Von Stefan Sommer, München

Brandreden, die man sich im Kopf zurechtlegt, haben wenig gemein mit den Empörungslüftchen, die man tatsächlich aushustet. Selten hält die Realität der Fantasie stand. Auch die Band Wet Leg macht diese Erfahrung in diesen Tagen. In der Milla trifft ihr Hit "Chaise Longue", in dem sie erzählen, wie sie einen fiktiven Fan in einen fiktiven Backstagebereich locken, auf echte Fans und einen echten Backstagebereich. Haben sich Rhian Teasdale und Hester Chamber am Küchentisch zu Hause auf der Isle of Wight hineingesteigert, wie sie besagten Fan eines Tages auf warmes Bier einladen werden, wirkt der Text live urkomisch. "Hey You! Over there!", singen Weg Leg zwar, aber wären wohl auch nicht unglücklich, falls sich später niemand in ihre Garderobe verirren würde.

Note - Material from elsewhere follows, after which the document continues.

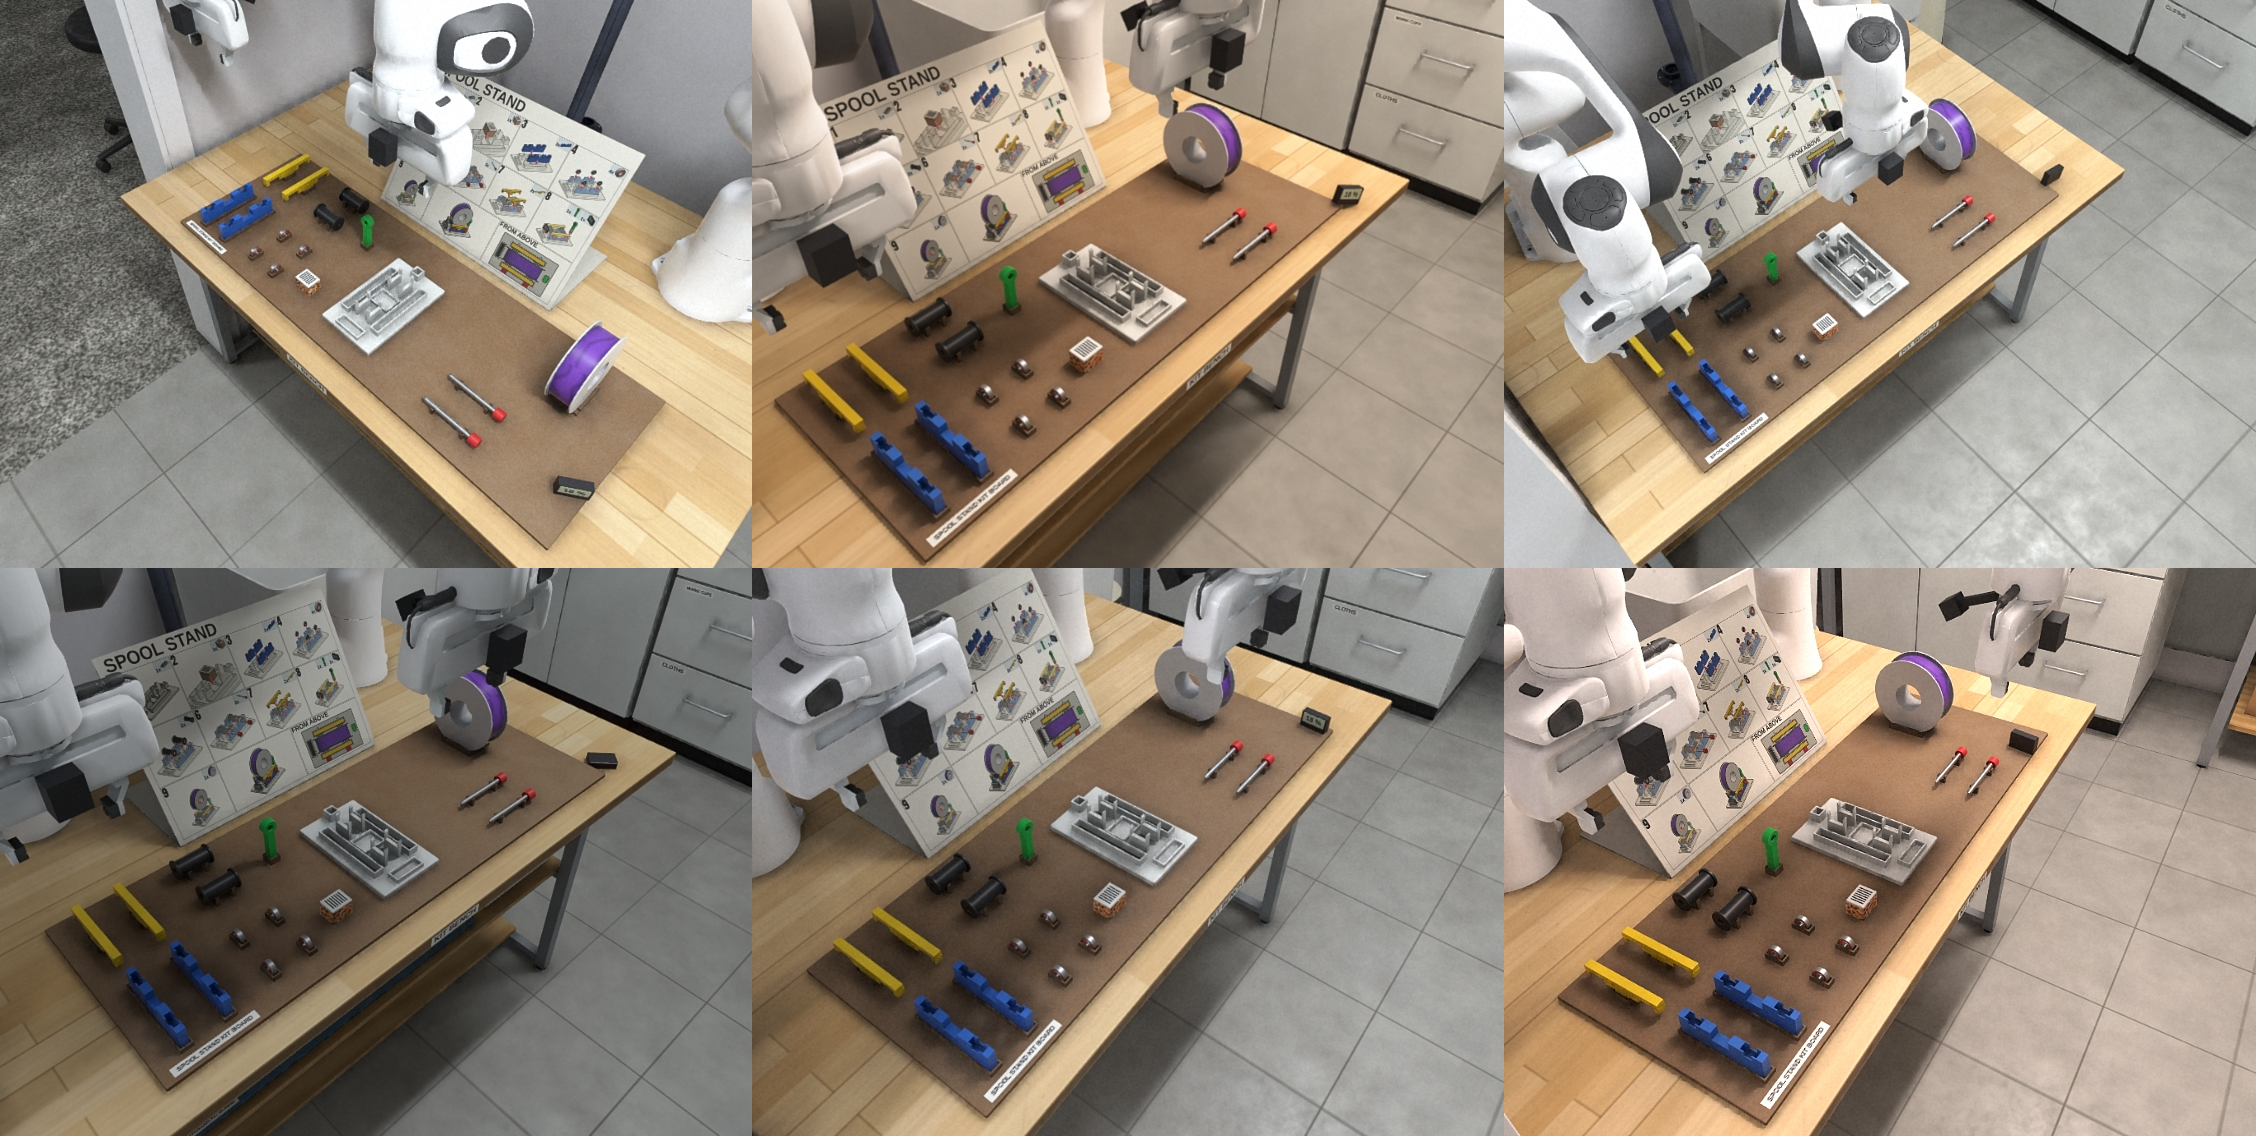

Die Mittzwanzigerinnen kennen sich seit dem College. Lange bevor sie Wet Leg wurden, wurden sie Freundinnen. Dass "Chaise Longue" solch ein Hit werden könnte, dass dieses widerspenstige Stück Slackertum, das sie auf dem Sitzmobiliar von Chambers Großvaters geschrieben haben wollen, sie zu einer der Bands des letzten Jahres machen würde, klingt wie eine Episode aus einem Greta-Gerwig-Film. Ja, ihr ganzes Debütalbum "Wet Leg", das in England auf Platz eins der Charts stand, strotzt nur so vor großmäuligen Beobachtungen, wie es Gerwigs Figur Lady Bird kaum besser formulieren könnte.

Live lässt sich diese Schrulligkeit, diese herrliche Unbeholfenheit nachspüren. Teasdale und Chamber nehmen sich und Indierock nicht allzu ernst. Als stünden sie auf einem Schulhof, würden zusammen Algebra schwänzen, ziehen sie in der Milla Grimassen voreinander. Und es wirkt so, als wäre ihnen egal, ob jemand zusieht. Zu "Ur Mom" pressen sie die Gitarrenhälse an ihre Menschenhälse. Eins mit ihren Instrumenten, drehen sie tollpatschige Pirouetten. Als die eine ins Stolpern kommt, fast fällt, sich doch fängt, überkommt beide ein Lachanfall. Nun, auch die Realität hat ihre Vorzüge.